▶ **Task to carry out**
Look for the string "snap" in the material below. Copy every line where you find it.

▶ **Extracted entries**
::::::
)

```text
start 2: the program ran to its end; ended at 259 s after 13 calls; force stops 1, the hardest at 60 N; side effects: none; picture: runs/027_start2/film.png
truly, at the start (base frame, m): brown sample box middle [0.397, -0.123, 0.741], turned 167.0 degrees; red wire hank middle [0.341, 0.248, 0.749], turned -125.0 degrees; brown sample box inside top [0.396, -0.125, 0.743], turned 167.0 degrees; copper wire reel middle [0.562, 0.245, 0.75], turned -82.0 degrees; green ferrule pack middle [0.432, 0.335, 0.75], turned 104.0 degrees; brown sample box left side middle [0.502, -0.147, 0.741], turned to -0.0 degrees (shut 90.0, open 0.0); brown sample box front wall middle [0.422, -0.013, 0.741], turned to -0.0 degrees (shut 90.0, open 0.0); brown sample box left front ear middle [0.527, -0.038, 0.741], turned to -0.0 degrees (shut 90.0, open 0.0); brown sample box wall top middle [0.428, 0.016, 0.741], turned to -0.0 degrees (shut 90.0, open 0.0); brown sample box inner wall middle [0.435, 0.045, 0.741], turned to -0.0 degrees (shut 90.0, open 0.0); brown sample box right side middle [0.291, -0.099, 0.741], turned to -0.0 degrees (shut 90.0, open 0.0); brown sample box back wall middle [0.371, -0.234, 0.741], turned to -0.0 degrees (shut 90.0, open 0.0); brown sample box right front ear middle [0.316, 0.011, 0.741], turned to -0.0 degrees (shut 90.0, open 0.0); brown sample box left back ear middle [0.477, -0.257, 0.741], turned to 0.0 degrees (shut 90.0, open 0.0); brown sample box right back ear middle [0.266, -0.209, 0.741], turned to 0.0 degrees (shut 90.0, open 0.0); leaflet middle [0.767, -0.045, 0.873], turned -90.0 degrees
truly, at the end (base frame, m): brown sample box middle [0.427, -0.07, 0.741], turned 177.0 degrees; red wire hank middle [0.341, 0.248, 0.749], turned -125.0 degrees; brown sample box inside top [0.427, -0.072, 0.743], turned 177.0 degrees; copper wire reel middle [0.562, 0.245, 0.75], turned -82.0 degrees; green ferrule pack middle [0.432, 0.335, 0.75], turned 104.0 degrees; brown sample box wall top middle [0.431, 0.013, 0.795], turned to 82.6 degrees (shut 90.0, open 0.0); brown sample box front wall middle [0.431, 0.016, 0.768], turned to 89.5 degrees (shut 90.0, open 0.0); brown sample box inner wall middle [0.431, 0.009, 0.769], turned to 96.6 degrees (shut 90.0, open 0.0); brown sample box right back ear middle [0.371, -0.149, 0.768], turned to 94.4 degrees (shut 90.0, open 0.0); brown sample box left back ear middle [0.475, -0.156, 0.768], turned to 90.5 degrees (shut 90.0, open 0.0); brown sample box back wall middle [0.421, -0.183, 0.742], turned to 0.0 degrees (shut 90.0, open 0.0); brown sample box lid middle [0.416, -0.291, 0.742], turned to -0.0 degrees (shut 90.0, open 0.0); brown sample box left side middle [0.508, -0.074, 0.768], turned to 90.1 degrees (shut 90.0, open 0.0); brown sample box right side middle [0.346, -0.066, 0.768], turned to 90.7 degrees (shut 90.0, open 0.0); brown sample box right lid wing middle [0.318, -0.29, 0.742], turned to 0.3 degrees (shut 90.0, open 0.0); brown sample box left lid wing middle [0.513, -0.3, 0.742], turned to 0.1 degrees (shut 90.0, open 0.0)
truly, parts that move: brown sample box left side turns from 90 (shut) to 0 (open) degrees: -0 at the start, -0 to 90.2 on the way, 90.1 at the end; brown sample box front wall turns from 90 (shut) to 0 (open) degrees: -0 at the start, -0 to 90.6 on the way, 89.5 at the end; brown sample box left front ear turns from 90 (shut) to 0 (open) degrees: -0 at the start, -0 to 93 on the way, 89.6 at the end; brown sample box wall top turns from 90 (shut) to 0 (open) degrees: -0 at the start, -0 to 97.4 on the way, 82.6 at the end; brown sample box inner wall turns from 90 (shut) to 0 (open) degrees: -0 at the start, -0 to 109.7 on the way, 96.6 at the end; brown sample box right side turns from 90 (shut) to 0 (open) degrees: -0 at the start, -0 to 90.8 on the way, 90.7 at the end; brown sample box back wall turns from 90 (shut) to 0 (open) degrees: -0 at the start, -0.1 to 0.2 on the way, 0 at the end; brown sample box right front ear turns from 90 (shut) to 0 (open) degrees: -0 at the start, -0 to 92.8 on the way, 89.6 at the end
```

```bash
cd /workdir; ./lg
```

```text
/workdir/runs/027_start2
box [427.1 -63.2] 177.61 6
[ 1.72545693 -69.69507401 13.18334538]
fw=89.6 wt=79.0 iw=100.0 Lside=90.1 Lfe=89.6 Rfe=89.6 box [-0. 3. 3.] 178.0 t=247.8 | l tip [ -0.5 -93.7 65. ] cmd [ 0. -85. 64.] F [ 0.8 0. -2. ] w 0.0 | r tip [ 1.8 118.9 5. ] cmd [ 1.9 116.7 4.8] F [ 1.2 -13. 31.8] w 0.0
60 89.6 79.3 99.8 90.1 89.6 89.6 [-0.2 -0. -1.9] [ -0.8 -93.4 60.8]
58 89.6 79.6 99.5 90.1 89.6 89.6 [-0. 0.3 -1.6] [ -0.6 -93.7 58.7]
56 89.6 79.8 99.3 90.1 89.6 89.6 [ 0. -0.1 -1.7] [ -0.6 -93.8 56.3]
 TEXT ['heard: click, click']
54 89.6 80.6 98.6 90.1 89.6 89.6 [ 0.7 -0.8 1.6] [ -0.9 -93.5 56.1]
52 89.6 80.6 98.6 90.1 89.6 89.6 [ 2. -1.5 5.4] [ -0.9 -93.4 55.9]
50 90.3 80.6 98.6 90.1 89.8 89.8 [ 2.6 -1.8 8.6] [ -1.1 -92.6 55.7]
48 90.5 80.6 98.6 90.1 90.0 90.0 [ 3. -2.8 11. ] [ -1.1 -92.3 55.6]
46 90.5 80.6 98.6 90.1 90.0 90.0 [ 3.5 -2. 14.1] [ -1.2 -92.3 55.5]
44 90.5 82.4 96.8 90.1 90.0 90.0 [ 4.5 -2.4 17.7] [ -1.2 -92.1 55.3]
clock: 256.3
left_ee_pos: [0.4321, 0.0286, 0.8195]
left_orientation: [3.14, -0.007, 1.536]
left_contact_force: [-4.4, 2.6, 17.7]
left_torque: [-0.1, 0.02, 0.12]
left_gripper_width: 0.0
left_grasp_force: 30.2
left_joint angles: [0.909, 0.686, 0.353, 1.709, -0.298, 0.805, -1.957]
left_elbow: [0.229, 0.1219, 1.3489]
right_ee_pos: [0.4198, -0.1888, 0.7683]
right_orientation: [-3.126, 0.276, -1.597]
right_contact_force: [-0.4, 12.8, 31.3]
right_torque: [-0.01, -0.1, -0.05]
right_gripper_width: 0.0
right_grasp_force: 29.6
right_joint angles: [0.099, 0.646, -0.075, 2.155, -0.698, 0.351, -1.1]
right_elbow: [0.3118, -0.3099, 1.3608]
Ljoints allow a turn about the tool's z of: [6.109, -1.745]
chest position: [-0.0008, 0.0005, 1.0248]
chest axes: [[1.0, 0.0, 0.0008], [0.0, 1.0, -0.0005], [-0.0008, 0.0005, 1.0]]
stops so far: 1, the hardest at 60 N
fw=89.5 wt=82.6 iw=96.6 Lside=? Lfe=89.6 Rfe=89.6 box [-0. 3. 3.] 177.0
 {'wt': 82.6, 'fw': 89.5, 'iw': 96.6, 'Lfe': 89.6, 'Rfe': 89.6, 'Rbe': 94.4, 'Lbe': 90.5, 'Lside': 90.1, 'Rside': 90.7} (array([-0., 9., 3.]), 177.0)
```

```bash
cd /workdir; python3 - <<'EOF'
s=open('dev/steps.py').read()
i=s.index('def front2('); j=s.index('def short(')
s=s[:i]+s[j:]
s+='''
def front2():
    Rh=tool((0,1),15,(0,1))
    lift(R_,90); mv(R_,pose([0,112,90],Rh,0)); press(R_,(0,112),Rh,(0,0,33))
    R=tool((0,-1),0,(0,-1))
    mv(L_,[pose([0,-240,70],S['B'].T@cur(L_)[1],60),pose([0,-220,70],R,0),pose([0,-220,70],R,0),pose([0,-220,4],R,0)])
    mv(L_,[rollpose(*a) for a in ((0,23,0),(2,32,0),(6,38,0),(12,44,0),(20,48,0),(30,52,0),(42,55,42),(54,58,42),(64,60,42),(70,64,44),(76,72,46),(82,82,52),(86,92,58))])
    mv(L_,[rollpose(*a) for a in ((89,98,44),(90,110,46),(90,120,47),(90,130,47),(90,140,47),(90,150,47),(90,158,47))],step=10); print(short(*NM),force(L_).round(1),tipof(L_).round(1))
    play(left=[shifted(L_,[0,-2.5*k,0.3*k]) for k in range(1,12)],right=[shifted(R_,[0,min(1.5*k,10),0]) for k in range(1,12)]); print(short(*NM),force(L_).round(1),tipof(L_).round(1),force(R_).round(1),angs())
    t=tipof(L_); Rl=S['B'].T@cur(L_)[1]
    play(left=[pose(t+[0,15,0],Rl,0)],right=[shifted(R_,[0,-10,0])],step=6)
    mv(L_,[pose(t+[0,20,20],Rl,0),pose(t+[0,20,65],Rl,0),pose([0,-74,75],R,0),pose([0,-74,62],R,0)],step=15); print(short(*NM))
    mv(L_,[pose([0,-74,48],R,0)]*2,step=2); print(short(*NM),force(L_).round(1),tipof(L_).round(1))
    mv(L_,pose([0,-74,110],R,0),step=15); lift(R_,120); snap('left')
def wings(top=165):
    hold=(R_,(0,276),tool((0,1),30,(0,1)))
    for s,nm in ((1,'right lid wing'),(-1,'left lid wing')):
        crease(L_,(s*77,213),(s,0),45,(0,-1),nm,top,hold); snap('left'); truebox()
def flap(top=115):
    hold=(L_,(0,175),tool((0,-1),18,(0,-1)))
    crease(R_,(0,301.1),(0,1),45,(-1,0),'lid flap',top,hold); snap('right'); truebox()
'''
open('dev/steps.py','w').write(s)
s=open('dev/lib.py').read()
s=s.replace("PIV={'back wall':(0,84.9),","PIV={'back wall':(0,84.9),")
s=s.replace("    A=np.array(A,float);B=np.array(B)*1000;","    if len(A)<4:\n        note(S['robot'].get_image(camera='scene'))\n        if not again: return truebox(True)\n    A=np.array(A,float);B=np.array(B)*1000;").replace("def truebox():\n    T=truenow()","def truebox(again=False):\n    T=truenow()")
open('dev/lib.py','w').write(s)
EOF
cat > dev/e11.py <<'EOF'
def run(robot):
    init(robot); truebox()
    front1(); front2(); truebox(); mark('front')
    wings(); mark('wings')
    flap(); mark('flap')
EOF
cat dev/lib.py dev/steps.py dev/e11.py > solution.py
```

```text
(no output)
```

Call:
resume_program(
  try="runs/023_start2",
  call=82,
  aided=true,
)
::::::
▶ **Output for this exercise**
    mv(L_,pose([0,-74,110],R,0),step=15); lift(R_,120); snap('left')
        crease(L_,(s*77,213),(s,0),45,(0,-1),nm,top,hold); snap('left'); truebox()
    crease(R_,(0,301.1),(0,1),45,(-1,0),'lid flap',top,hold); snap('right'); truebox()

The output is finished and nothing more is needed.